Le fiduciaire devrait rendre compte au moins une fois par an au constituant et au bénéficiaire de la réalisation de l'objet de la fiducie.

Sauf convention contraire, le constituant devrait indemniser le fiduciaire des pertes que celui-ci a encouru à l'occasion de la réalisation de l'objet de la fiducie.

Le fiduciaire serait responsable en cas de dol ou de fautes dans la réalisation de l'objet de la fiducie.

En cas de manquement grave du fiduciaire à ses obligations ou aux mesures d'incompatibilité, le constituant ou le bénéficiaire pourrait demander en justice la nomination d'un administrateur provisoire, le remplacement du fiduciaire ou la résiliation de la fiducie.

Dans ses rapports avec les tiers, le fiduciaire disposerait des pouvoirs les plus étendus sur les droits compris dans le patrimoine fiduciaire, sauf si les tiers avaient connaissance de la limitation de ses pouvoirs.

Le fiduciaire pourrait demander la résiliation ou la révision du contrat de fiducie à compter du dixième anniversaire de la signature du contrat.

Le redressement ou la liquidation judiciaire du fiduciaire ne s'appliquerait pas aux droits transférés. En cas de décès du fiduciaire, les droits transférés ne feraient pas partie de sa succession.
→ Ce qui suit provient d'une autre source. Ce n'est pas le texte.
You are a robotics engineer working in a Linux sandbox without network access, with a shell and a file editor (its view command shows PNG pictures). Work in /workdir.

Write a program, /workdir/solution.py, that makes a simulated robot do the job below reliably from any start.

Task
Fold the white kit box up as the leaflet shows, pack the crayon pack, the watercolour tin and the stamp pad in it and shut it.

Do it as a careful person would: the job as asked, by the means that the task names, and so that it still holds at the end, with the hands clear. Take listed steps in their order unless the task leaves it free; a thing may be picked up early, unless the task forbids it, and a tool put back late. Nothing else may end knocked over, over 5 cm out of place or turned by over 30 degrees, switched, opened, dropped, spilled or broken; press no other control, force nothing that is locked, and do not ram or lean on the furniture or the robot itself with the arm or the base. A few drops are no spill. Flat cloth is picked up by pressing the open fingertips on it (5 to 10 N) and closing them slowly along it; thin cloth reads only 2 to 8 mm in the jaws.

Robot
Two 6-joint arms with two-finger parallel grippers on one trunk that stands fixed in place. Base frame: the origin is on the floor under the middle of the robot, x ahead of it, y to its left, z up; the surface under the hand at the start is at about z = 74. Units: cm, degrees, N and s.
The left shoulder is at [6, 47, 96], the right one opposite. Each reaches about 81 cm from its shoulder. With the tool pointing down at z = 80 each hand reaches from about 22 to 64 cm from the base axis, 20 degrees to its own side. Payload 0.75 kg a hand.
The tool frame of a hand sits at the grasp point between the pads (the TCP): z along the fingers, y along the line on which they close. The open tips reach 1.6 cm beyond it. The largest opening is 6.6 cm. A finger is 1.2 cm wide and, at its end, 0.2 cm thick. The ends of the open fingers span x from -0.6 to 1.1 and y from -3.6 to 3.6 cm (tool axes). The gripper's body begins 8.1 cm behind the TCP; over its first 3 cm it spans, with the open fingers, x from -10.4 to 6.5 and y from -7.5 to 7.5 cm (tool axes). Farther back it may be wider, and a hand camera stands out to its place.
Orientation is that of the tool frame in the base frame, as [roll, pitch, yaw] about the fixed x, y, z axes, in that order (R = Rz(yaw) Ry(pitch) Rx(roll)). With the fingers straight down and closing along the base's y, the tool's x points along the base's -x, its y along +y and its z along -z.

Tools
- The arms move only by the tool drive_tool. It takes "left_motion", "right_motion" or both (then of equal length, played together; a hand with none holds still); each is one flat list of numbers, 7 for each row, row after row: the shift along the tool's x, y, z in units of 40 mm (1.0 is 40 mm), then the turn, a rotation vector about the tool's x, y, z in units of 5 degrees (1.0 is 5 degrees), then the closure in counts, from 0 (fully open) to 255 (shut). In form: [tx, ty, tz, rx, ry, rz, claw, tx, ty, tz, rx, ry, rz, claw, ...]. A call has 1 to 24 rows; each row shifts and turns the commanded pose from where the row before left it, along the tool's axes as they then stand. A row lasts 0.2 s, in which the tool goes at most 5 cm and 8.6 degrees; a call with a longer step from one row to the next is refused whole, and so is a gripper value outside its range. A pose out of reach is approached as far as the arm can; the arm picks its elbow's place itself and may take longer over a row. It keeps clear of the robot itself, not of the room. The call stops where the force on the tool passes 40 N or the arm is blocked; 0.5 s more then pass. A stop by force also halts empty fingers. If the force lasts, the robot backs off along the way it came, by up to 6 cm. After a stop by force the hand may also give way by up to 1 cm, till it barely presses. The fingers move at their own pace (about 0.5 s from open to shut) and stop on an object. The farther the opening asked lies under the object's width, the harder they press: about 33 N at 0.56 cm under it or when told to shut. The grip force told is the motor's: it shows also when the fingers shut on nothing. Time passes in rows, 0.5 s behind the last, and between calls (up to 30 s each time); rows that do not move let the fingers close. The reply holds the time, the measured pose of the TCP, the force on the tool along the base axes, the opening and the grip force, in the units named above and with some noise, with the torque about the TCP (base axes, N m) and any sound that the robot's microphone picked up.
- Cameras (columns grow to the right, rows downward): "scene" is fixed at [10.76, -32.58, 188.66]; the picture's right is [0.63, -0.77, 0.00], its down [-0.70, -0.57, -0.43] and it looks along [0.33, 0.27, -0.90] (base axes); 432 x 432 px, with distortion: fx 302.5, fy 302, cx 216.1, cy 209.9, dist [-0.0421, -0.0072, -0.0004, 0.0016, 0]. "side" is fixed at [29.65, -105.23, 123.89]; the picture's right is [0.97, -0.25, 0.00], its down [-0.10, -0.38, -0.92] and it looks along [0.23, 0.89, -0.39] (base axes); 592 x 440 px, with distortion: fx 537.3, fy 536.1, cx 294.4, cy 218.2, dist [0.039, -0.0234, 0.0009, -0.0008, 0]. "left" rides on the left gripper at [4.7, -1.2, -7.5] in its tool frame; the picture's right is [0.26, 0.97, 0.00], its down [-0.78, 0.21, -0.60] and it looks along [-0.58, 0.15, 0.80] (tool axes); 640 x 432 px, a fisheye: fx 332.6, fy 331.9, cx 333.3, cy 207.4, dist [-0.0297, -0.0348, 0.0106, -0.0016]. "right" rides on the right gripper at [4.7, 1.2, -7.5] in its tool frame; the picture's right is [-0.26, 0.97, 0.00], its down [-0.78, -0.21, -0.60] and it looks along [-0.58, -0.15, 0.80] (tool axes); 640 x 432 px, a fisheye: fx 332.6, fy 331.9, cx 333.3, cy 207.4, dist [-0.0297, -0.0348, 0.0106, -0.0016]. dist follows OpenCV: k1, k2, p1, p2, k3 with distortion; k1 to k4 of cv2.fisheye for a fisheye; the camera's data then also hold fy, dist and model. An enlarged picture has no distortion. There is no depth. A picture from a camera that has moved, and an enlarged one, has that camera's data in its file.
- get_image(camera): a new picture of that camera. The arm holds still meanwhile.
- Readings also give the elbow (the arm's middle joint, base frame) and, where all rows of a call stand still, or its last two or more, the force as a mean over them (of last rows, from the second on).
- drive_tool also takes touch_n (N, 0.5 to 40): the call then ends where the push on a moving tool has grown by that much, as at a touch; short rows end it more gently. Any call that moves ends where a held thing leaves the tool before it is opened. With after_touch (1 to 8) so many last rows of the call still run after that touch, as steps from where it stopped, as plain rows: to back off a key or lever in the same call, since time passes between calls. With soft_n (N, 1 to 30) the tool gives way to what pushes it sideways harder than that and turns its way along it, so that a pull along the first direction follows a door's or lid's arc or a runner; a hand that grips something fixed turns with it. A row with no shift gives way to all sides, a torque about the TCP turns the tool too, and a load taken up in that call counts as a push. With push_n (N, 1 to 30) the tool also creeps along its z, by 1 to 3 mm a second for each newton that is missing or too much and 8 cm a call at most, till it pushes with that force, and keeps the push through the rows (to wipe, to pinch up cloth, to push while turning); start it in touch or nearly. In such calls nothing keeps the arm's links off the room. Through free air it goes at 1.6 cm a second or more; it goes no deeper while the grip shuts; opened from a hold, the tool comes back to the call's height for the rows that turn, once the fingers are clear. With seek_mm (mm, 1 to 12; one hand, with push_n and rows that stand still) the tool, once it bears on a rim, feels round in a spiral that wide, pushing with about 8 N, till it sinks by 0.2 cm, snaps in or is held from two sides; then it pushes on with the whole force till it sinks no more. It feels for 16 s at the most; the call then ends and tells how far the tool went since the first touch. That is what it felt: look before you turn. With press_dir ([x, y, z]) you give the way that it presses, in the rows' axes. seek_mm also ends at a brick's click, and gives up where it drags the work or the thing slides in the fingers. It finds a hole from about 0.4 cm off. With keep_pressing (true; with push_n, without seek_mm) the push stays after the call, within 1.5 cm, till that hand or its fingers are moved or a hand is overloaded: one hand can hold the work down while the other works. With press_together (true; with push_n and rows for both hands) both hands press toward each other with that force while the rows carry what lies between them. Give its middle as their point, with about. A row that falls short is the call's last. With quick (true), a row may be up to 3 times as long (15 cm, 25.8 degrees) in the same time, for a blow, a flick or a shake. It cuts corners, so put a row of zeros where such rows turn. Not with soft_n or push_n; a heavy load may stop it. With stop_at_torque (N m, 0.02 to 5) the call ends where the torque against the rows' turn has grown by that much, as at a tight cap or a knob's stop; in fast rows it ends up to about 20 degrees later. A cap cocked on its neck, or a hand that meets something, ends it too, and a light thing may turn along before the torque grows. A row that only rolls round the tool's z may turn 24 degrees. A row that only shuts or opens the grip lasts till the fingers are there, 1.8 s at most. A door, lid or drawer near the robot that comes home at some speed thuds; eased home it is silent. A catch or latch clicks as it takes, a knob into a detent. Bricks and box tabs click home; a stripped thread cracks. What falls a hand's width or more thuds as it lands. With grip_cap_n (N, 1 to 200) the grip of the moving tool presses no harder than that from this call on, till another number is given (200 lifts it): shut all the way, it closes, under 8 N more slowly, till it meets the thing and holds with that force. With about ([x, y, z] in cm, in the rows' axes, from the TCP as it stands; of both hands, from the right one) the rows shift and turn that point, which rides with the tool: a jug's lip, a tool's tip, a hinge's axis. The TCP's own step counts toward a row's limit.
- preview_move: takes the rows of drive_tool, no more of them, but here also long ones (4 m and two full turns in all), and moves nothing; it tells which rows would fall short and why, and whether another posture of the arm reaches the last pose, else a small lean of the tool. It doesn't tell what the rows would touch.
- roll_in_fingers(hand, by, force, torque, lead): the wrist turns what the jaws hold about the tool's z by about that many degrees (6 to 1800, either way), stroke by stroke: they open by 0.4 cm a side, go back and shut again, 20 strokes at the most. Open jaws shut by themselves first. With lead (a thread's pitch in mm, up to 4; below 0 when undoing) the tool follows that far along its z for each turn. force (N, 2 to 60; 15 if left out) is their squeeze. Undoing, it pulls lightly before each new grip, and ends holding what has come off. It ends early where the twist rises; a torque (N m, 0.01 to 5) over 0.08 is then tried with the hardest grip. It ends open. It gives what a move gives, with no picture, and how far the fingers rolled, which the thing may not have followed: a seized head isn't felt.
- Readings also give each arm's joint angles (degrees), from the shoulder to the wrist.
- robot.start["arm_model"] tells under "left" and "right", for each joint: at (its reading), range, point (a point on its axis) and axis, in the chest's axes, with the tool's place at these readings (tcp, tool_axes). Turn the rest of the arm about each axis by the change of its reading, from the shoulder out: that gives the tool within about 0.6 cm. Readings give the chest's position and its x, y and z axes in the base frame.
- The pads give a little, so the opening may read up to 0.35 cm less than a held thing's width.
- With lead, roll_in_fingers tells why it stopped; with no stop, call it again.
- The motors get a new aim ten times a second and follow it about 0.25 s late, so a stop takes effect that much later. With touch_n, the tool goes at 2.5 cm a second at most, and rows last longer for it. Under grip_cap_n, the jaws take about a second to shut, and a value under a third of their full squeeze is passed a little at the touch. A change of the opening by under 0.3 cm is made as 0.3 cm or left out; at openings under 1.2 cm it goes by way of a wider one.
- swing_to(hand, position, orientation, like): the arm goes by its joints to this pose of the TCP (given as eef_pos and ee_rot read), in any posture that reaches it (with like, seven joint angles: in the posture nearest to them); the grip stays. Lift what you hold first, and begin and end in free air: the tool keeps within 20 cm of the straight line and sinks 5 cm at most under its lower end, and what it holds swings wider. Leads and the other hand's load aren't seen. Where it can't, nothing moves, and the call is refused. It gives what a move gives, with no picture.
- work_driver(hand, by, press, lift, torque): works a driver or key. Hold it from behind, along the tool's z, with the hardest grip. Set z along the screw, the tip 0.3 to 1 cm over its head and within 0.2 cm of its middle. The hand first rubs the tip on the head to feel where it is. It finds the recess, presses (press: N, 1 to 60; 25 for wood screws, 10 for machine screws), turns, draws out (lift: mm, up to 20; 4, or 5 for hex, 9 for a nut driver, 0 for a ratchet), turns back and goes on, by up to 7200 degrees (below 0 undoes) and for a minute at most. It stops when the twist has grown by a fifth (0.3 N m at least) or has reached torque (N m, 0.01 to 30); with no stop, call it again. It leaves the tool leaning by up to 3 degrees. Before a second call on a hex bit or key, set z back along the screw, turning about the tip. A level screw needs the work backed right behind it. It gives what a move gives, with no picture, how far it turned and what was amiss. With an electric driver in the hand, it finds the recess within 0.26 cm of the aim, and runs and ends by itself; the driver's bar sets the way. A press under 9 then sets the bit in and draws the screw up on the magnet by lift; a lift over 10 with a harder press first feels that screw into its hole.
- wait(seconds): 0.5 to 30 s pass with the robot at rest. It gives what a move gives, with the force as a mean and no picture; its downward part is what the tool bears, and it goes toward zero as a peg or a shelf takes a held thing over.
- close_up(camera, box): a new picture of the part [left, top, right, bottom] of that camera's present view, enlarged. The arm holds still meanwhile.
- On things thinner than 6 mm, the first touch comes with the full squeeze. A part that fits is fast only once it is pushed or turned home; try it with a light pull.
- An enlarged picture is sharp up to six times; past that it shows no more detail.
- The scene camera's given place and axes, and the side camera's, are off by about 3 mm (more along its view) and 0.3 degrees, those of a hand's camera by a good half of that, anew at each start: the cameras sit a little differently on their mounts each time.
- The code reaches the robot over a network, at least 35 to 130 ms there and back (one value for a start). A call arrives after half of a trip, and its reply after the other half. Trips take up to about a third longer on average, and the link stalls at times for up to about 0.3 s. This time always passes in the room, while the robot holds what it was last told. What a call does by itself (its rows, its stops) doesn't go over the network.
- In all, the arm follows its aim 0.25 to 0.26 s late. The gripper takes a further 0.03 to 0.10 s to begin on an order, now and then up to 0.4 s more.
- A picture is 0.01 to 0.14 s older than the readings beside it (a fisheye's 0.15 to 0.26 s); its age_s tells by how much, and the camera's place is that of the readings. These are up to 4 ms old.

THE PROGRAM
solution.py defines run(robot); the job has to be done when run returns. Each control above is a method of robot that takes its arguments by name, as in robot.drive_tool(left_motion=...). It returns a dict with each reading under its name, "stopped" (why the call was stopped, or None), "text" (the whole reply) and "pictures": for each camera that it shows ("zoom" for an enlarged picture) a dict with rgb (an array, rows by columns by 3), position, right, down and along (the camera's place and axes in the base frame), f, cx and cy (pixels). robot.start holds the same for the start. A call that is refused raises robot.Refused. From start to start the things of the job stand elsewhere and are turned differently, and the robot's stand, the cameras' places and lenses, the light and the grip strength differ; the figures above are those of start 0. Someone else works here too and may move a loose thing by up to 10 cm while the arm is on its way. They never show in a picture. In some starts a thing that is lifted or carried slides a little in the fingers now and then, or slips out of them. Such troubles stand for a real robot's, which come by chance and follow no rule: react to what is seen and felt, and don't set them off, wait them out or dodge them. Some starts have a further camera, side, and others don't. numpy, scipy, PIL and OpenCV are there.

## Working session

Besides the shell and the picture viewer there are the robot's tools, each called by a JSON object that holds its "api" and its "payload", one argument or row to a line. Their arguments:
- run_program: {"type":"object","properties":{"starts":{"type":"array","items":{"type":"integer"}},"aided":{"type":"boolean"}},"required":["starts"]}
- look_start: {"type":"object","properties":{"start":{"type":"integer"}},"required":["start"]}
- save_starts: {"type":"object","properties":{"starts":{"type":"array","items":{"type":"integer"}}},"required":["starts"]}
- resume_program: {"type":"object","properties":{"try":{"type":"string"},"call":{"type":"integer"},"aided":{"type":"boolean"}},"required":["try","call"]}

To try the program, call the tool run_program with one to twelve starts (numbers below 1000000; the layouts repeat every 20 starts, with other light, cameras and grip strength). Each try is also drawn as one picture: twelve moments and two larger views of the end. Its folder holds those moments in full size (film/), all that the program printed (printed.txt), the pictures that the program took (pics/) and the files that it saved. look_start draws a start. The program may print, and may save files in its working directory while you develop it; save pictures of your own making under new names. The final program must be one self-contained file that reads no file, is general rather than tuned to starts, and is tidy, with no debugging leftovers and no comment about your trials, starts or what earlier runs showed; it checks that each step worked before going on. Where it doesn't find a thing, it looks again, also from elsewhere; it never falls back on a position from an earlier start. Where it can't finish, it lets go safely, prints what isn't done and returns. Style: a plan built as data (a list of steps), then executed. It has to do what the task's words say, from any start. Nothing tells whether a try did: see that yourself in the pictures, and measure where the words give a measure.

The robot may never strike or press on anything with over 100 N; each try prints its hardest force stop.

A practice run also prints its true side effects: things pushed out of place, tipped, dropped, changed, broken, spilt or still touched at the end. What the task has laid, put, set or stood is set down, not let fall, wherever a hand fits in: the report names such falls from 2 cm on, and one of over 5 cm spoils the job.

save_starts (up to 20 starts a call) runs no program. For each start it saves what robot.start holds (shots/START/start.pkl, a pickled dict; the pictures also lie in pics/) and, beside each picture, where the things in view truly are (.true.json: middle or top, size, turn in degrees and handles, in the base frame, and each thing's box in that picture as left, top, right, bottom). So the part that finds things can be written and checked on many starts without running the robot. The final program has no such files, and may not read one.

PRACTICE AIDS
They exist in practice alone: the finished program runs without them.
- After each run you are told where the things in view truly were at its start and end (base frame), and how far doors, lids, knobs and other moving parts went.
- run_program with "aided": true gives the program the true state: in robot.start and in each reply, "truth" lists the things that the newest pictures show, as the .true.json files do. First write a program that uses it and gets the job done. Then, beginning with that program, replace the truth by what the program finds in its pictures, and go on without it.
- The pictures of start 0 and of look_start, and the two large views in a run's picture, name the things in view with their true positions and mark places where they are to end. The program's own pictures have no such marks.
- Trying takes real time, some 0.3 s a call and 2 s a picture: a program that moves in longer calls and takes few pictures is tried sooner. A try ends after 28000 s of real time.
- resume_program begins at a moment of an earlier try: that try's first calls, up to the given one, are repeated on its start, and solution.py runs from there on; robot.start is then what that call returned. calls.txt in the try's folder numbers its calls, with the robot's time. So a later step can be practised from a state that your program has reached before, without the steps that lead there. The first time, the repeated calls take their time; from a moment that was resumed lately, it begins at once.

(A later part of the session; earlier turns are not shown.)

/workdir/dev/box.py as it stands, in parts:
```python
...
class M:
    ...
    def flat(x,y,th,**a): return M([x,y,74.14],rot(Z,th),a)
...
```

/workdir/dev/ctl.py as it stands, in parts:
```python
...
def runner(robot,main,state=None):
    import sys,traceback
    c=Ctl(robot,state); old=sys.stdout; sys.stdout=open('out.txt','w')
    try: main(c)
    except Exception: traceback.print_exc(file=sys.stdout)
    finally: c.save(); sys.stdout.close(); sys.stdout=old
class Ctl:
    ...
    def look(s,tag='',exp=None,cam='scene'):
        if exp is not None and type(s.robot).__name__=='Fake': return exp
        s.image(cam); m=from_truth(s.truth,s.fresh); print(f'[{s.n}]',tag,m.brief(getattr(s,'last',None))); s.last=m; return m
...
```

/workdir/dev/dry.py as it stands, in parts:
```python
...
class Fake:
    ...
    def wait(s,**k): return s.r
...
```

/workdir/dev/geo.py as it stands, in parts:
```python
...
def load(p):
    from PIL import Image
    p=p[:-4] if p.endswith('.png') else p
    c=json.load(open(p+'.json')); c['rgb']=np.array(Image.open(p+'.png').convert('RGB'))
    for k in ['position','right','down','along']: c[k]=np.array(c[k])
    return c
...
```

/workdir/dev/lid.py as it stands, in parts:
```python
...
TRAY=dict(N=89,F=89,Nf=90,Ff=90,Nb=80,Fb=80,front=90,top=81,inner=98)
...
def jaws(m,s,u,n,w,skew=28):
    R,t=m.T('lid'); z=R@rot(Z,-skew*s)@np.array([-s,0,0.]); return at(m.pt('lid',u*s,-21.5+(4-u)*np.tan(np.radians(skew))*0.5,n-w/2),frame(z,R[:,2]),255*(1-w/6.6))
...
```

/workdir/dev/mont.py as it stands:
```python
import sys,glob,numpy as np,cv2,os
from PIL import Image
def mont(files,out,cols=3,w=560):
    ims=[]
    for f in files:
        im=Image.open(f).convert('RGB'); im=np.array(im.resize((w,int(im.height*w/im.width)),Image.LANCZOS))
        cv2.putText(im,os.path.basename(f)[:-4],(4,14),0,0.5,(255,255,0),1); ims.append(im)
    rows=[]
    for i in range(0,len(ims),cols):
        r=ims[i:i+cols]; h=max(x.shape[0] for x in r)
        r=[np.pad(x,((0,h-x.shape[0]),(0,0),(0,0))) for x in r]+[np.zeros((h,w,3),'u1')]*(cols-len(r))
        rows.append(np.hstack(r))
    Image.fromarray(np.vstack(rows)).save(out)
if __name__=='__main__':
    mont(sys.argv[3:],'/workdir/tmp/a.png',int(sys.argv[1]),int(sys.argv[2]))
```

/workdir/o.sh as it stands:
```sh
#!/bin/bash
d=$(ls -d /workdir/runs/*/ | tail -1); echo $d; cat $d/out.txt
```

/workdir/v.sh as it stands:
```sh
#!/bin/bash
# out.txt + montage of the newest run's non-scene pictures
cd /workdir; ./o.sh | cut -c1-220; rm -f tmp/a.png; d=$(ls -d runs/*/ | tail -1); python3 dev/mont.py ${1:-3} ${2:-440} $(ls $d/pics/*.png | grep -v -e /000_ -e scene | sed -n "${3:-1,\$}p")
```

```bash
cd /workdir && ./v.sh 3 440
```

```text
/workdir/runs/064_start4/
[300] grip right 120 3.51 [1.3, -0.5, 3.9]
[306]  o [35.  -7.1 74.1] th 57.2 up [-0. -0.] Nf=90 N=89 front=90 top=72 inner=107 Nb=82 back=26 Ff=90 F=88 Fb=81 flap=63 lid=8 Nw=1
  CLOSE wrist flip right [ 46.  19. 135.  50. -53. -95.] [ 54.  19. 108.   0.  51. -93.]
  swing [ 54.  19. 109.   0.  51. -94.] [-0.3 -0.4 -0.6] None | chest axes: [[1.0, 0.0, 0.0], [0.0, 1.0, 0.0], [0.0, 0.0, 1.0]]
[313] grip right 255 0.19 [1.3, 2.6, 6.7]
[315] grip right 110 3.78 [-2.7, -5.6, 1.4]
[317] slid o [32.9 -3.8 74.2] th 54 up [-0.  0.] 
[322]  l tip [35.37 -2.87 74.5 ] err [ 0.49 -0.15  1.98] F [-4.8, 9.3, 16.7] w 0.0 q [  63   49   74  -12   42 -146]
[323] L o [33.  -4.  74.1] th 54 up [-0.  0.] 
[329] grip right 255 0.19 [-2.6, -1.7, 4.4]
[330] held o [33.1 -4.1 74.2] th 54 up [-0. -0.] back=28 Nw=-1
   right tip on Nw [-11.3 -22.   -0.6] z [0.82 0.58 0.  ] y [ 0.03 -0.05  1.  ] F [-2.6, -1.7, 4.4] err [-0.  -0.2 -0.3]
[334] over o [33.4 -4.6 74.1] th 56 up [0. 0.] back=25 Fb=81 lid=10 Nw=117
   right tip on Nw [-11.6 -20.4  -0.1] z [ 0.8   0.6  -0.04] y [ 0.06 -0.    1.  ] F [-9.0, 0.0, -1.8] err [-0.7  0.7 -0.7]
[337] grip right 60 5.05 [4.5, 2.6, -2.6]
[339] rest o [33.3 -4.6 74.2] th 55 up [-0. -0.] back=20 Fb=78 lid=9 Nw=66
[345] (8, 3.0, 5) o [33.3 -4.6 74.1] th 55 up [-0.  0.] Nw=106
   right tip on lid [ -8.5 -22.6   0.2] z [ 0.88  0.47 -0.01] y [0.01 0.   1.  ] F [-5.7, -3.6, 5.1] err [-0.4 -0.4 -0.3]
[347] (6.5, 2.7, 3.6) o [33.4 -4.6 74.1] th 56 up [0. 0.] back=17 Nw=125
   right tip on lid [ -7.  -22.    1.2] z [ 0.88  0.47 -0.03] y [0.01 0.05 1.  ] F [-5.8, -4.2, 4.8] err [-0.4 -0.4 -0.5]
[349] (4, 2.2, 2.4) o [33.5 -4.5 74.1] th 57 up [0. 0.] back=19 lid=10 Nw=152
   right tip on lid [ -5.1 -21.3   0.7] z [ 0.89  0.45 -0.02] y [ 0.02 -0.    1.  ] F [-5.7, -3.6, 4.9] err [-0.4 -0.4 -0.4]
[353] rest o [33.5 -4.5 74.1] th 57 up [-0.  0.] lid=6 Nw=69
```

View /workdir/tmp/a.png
En outre, en cas de dissolution d'une personne morale ayant la qualité de fiduciaire, ces droits ne font pas partie de l'actif partageable ou transmissible à titre universel.

La fiducie prendrait fin par la survenance du terme fixé ou la réalisation du but poursuivi, l'extinction des créances objets d'une fiducie conclue à des fins de garantie n'entraînant pas de plein droit son extinction.

La fiducie prendrait également fin par une décision de justice, à moins qu'une stipulation ait prévu une fin de plein droit, en cas de :

- renonciation de la totalité des bénéficiaires, sauf si le constituant est le seul bénéficiaire et qu'il est établi qu'il n'est plus sain d'esprit ;

- décès de l'un des fiduciaires ;

- liquidation judiciaire de l'un des fiduciaires ;

- dissolution d'une personne morale nommée fiduciaire, le contrat pouvant cependant se poursuivre jusqu'à la clôture des opérations de liquidation ;

- disparition de l'une des personnes morales partie au contrat en qualité de fiduciaire, par suite d'une absorption ou d'une cession prononcée dans le cadre d'un redressement ou d'une liquidation judiciaire.

En outre, en cas de disparition ou de perte de capacité du fiduciaire, tout intéressé pourrait demander en justice la nomination d'un administrateur provisoire en l'attente d'une décision au fond.

Enfin, en cas de renonciation du bénéficiaire ou si la fiducie s'éteint avant le terme ou la réalisation du but fixé, les droits feraient retour au constituant.

Lorsque la fiducie prend fin, et en l'absence de bénéficiaires, les droits et le passif du patrimoine fiduciaire feraient retour au constituant par l'effet d'une transmission universelle. Si celui-ci est décédé, la transmission serait portée dans sa succession.